Nunca me preocupei com a minha aparência física, pois sei que sou maltrapilho de nascença, mesmo quando estou de roupa nova. E tenho tido várias provas disto, sem nunca ter pensado em trocar de alfaiate ou de penteado.
Há pouco tempo, quando tive que ir a 200 médicos, quase todos, com bondade, procuraram descansar-me a respeito da conta.
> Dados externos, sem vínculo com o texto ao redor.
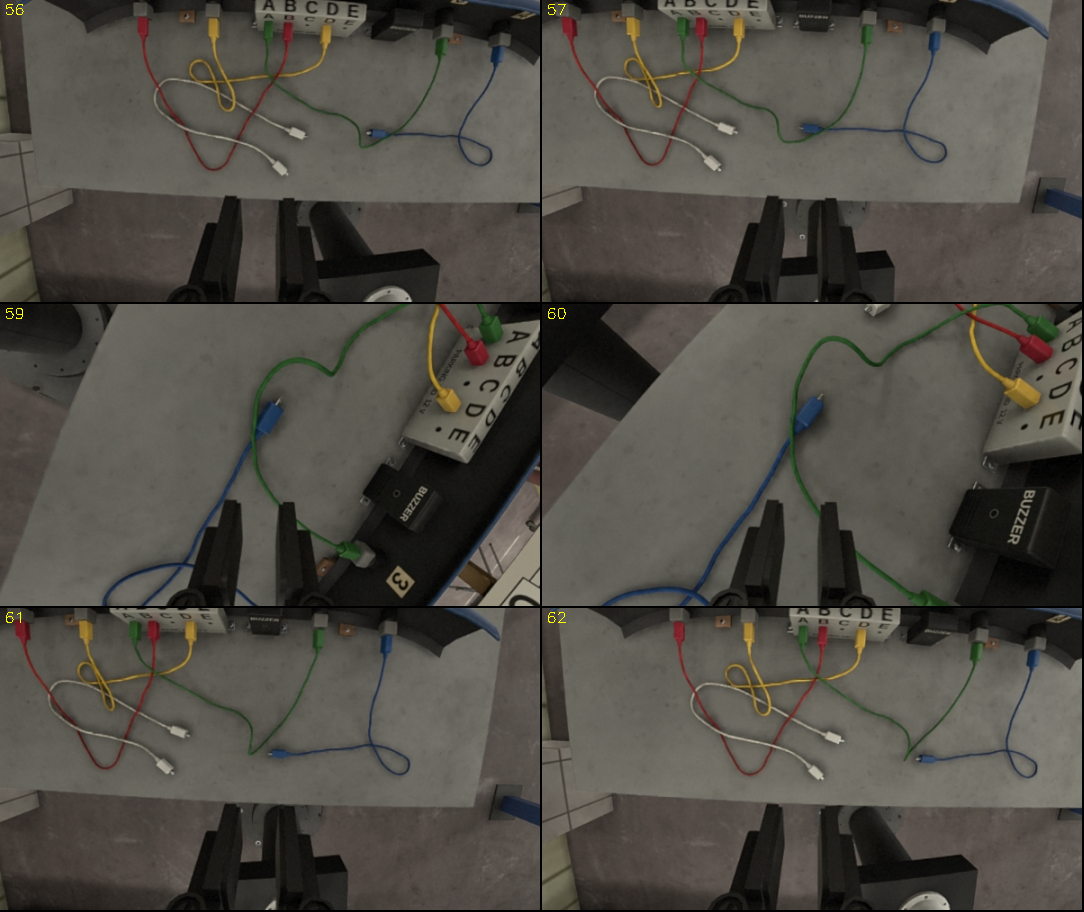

Quando foi preciso internar-me, perguntaram-me sempre se eu podia ou não pagar. É que o estado das minhas roupas era ainda mais grave que o do meu coração.
Uma tarde, em Paris, sentei-me para tomar um copo de vinho e ler os jornais. Daí a pouco ouvi que, na mesa em frente, estavam falando de mim. Interessei-me. Encantei-me. Quem sabe seria um começo e, dali em diante, toda Paris só falaria em mim? Mas não. Quatro ou cinco pessoas que não tinham nada que fazer se distraíam em palpitar sobre quem eu era. Mecânico, pintor, eletricista. Nessa altura, num gesto irrefletido de defesa, procurei melhorar a posição da gravata. Foi pior. Uma das pessoas garantiu que eu era veterinário e duas outras concordaram. Uma, que se tinha mantido calada, achou que um deles devia levantar-se e vir saber de mim, quem e o que, na realidade, era eu. Apostariam cem francos (antigos) cada um.
Tremi. Chamei o garçom a toda pressa. Paguei. Saí correndo. A rua estava fria e eu era livre. Livre, o meu eterno segredo.
Jamais me permitiria a imodéstia de revelar o que, realmente, sou — um santo. Meus olhos são velhos e minha roupa é triste.